Sadly, only a handful of Republicans have stood up to Trump's reign of corrupt tyranny. Perhaps the most improbable being Mitt Romney, the Mormon Senator from Utah and former presidential candidate (2012), now on a one-man campaign to restore dignity to the Roman Senate by demanding witnesses be allowed at the impeachment Kangaroo Court. Taking on his entire party and the Tyrant-in-Chief. The other one who stood up to Trump was another Republican nominee who ran against Obama (2008), John McCain, RIP, who alone stood up against Trump on his mission to kill Obamacare, just before he died. 

Unfortunately these meager exceptions prove the rule that there really are no good representatives remaining in the Republican Party. They are all now eager parties to human history's greatest fraud, the scale of which has yet to be fully revealed. A sad endgame for the U.S. conservative movement that ultimately squandered its principles betting on a known con man.

The MAGA bubble demonstrates mind control on a massive scale. Propagated by Faux News, shock jock radio, and social media. Lethal propaganda weaponized against their own voters. The useful Republican base, repeatedly conned by fraudulent appeals to patriotism. Never once questioning whose interests they were really serving.

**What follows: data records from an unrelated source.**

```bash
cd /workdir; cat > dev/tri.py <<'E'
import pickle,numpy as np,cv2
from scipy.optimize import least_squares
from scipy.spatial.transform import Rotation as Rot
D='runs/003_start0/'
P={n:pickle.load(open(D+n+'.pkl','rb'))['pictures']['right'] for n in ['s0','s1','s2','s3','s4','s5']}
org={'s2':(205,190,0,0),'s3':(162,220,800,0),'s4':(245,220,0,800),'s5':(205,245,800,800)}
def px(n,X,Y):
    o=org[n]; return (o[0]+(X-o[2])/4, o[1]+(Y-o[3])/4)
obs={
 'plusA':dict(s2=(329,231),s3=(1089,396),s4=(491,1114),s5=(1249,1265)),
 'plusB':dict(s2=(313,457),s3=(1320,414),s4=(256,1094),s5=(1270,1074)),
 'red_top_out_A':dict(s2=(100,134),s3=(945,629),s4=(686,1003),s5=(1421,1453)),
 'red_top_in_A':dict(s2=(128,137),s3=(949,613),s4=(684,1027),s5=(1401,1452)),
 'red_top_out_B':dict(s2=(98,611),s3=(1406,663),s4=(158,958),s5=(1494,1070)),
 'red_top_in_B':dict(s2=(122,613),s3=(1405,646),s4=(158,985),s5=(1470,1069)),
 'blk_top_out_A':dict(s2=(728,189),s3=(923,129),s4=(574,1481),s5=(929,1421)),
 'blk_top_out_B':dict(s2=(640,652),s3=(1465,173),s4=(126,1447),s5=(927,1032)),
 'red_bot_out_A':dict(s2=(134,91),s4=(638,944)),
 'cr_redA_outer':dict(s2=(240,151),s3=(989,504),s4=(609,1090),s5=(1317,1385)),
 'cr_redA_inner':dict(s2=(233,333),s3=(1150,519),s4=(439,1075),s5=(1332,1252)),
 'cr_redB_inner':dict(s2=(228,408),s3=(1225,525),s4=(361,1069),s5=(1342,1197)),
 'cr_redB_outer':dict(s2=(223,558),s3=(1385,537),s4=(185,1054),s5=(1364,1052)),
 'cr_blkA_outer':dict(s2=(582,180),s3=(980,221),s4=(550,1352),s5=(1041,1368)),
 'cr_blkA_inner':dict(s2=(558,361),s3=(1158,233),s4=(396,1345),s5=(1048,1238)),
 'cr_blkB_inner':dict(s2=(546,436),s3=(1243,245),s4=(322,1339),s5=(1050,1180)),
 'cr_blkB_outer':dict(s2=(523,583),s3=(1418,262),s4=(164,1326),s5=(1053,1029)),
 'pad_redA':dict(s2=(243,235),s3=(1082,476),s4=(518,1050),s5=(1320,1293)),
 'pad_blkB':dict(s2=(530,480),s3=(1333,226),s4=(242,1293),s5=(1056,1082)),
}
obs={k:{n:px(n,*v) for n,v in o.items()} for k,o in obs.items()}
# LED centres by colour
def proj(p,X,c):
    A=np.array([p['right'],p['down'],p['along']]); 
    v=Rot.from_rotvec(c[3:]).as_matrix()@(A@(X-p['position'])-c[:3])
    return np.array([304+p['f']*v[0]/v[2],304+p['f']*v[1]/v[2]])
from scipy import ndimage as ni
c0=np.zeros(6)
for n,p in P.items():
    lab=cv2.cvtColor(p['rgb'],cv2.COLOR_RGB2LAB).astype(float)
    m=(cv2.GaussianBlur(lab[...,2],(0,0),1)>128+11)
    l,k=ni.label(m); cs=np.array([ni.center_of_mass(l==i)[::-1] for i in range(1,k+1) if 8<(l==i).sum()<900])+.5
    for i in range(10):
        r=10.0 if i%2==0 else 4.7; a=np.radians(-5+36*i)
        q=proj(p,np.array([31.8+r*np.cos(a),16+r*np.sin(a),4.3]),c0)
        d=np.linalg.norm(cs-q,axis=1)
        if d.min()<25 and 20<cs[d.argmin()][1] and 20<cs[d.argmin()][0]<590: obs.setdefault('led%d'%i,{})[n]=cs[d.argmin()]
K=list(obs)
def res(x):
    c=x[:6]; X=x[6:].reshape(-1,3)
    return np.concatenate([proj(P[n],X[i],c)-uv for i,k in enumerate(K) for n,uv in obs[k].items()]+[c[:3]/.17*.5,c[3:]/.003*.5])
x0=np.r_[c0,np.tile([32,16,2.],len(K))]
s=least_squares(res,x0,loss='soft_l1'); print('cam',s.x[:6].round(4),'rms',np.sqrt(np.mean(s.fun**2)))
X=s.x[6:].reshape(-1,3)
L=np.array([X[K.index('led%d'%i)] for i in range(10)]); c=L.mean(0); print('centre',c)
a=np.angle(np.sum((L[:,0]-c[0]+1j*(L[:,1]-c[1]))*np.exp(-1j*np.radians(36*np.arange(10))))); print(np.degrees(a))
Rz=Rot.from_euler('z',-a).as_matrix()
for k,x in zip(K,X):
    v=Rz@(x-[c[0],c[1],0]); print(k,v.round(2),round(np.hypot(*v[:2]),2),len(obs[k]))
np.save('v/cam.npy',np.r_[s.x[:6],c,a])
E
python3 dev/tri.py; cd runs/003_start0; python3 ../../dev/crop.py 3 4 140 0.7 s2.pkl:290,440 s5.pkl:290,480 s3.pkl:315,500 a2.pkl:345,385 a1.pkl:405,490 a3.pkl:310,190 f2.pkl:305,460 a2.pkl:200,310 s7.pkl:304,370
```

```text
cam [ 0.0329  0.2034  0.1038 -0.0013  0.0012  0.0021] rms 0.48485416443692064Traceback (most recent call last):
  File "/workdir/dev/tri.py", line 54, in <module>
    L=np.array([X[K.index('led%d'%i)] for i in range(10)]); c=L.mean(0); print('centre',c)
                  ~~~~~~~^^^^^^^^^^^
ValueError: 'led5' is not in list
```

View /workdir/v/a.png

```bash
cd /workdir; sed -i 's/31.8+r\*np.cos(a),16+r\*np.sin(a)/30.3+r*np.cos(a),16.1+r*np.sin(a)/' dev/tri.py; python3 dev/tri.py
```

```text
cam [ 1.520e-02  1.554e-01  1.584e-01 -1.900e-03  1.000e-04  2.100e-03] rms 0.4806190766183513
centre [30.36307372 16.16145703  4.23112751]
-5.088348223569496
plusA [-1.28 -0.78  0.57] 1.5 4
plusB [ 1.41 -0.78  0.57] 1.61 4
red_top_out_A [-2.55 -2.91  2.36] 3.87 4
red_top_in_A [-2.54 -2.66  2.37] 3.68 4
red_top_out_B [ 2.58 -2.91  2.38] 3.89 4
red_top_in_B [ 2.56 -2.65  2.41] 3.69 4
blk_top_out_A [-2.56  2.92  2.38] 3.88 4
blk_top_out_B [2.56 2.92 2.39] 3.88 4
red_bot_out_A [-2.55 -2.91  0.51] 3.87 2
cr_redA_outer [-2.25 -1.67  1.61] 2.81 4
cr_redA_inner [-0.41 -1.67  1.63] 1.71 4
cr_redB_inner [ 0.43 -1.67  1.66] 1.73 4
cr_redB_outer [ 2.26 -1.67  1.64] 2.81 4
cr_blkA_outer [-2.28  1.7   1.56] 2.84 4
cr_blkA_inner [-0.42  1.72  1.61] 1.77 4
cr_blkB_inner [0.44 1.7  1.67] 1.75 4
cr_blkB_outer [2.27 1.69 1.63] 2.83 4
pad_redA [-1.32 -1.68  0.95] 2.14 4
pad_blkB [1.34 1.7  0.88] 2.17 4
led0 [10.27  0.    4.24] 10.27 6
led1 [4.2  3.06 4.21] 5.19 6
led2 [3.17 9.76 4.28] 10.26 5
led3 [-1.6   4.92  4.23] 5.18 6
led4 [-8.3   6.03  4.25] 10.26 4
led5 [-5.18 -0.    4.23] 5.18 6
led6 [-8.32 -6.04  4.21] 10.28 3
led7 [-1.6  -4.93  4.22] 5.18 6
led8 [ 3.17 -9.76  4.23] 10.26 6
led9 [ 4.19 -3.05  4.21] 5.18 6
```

Trump staked his campaign on the Obama birther hoax - the lie that Obama was a foreign-born Muslim. From that point forward, Trump cemented the undying loyalty of his alt-right base.

The Vietnam war schismed America in a way that has not healed to this day: Between those who went to war and those who opposed war. The divide has only grown over time, between those proud of America's imperial history and those ashamed by abuse of military power. Iraq and Afghanistan were sad attempts to regain lost glory not seen since the days of WWII. The country can no long afford exorbitant empire, and yet the jingoistic muscle memory of the glory days still remains fused to the GOP. Always the same con job - appeals to fake patriotism.

Here we see the U.S. deficit has grown in lockstep with the military budget. Rising during Republican tenure and falling during Democrat tenure. Inciting jingoistic pride is a formula, albeit a ludicrously expensive one.








Had the Democrats won in 2016, central bank Disney World would have likely imploded by now. Collapsed by global deflation. However, Trump took a big, fat, ugly bubble and made it biblical in magnitude. Powerful enough to wipe his entire party off the map.

Proving that everything happens for a reason.